Un’adeguata preparazione anale, comprensiva di pulizia, rilassamento tattile e psichico e utilizzo di lubrificanti per questa zona priva di idratazione naturale  – a differenza della vagina e della vulva –  ma anche una penetrazione controllata e rispettosa riducono l’esperienza dolorosa, permettendo alla persona di provare la sensazione di piacere anale. Lo stato psicologico della persona (in particolare l’ansia prestazionale) incide notevolmente sulla percezione dolorifica che può avere della penetrazione, come anche la presenza di patologie ano-rettali pregresse, come emorroidi e ragadi. In quei casi in cui il dolore persiste, nonostante le comuni accortezze, è sempre importante fermarsi e rivolgersi a unə professionista. Non è normale provare dolore, in nessuna condizione ed è diritto della persona poter accedere a terapie per limitarlo.

#5 «Il piacere anale è dovuto alla stimolazione della prostata!»

La sensazione di piacere e il raggiungimento dell’orgasmo nel sesso anale non dipendono solo dalla stimolazione prostatica, come dimostrano le testimonianze di persone prive di prostata per costituzione anatomica o per interventi chirurgici.Il piacere anale è infatti determinato da una serie di stimolazioni dirette o indirette di zone anatomiche fortemente innervate, tra cui rientrano la prostata, il clitoride e la zona clitorido-uretro-vaginale (CUV) e le fibre nervose della parete anale e del pavimento pelvico, derivate dal nervo pudendo.

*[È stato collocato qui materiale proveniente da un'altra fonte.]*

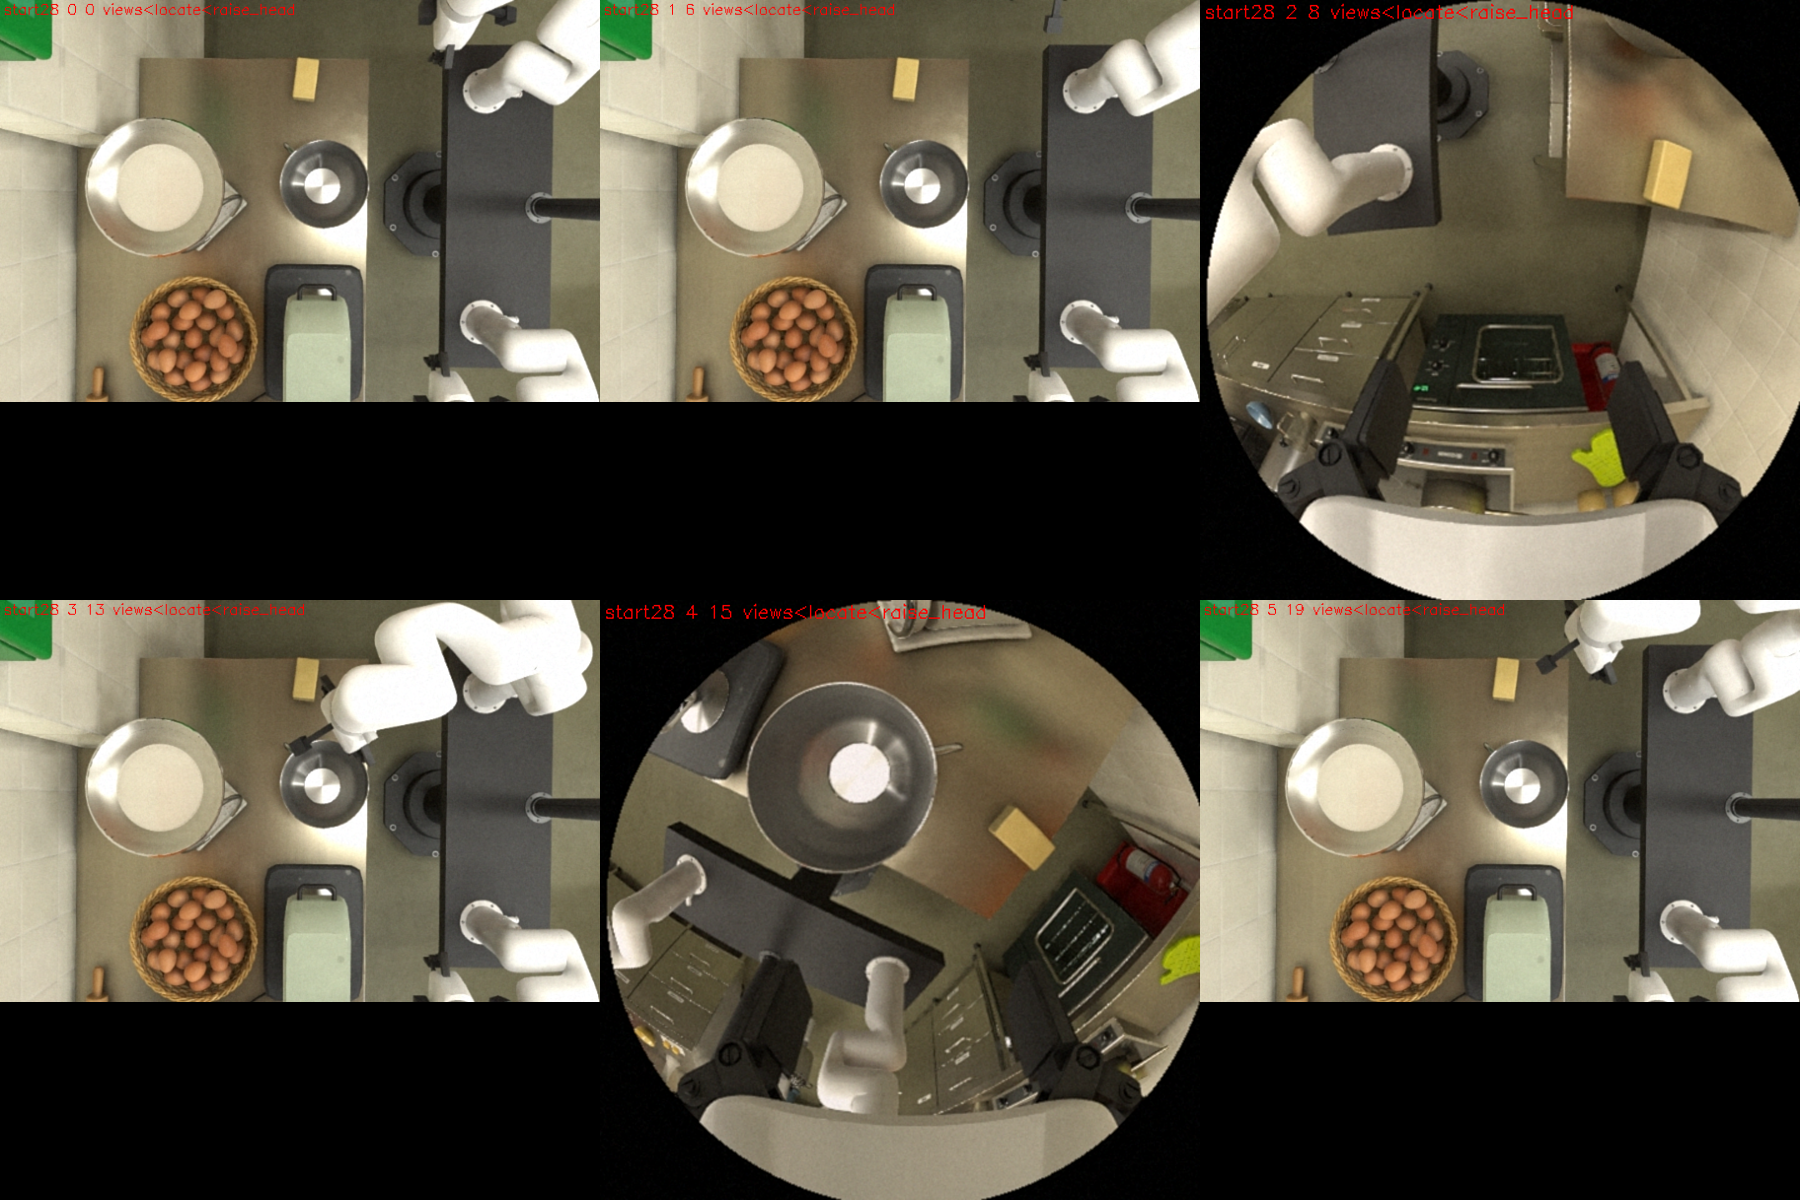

#6 «Il sesso anale è sporco ed è richiesta una pulizia intensa!»

L’ano costituisce la parte terminale del canale digerente e tra le sue funzioni ha l’eliminazione dei prodotti di scarto ingeriti attraverso la defecazione. Ciò potrebbe rendere possibile che l’oggetto della penetrazione (pene, toys, mano) possa sporcarsi con residui fecali durante il sesso anale e ciò può generare estremo imbarazzo nellə partner ano-insertivə – impropriamente dettə “passivə” – fino a inibire il desiderio di riprovare questa pratica. Una corretta preparazione anale con lavaggi anali, massaggio ano-perianale pre-penetrativo e una dieta ricca di fibre e povera di grassi può abbattere notevolmente questo rischio, ma non lo azzera del tutto. È quindi importante fare i conti con la possibilità di sporcare lə partner e che ciò è assolutamente normale e umano e non deve portarci a utilizzare pratiche di pulizia intensa che possono anche essere controproducenti o dannose per la salute rettale. L’importante è avere rispetto per se stessз, per il proprio corpo e per lə partner, facendo ricorso a un’igiene intima non eccessiva.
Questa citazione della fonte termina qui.